Today’s challenge for Catholics and all Christians is much more difficult than getting politics under control. The Benedict Option is not a way to avoid politics but as the only way for Christians to remember what it means to be Christian. It is the ark that will keep the faith burning in this long, dark night. It’s only a partial solution, but is there anything else? Paul Kingsnorth called “the Machine” and Michael Hanby, a philosopher of science, knows that we are all being enslaved to it. This reality has been ignored by Christian political thought.

I would prefer to have my children be martyrs like Blessed Franz Jagerstatter, who were Christians on the losing side in a political battle but who testified to Christ’s truth with their blood, than to be men or women who have been elected to power at the cost of their souls.
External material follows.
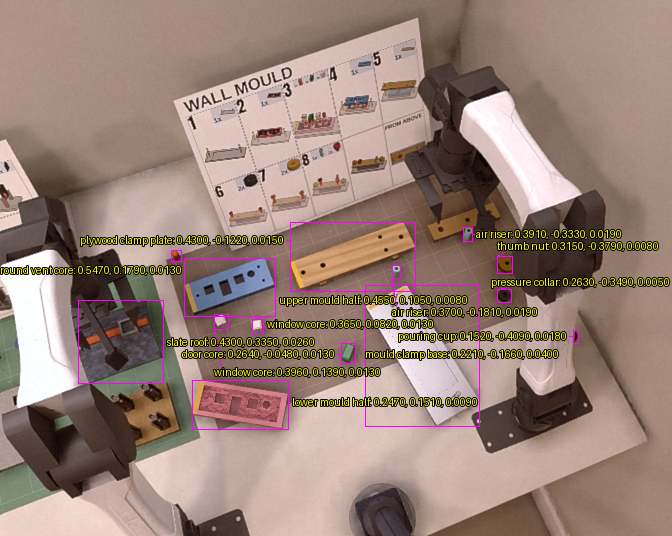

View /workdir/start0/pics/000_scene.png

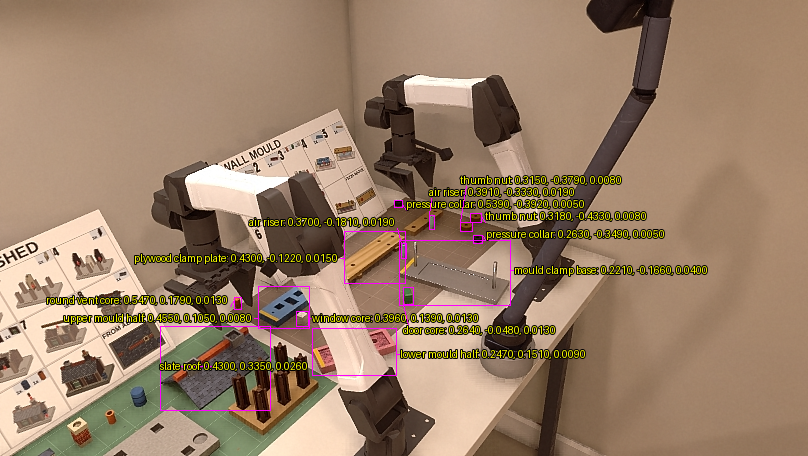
It is clear to me that we are creating a totalitarian regime whose totalitarianism is exactly (per Del Noce, as cited by Hanby), in its total intolerance for any concept of Being that might threaten its own. We will have to decide sooner or later whether we want to serve this system. It can be Left-wing, Right-wing, or a combination of both. I see a synthesis between left-wing cultural and economic values and right-wing economics. Integralism leaves one unprepared to face the kind of moral and political decisions that ordinary Christians will have to make in the current world. You will be better equipped to face the God who is Truth if you have lived the orderly, organized, countercultural life that the Benedict Option requires.

Although I may be wrong and welcome criticism on this point, it seems that liberalism’s victory is so profound that it’s difficult to see beyond it. What comes next after any totalitarian, or perhaps merely autoritarian interlude will have to be built upon a shared metaphysics if it isn’t going to be an imposition by the elites. Is that possible in a resurrected Christianity? That is why I recommend the Benedict Option. It might not be. It is not required to be.

More Stories

Stay informed by joining TruthRow

24/7 coverage from 1000+ journalists. Subscriber-exclusive events. Unmatched political and international news.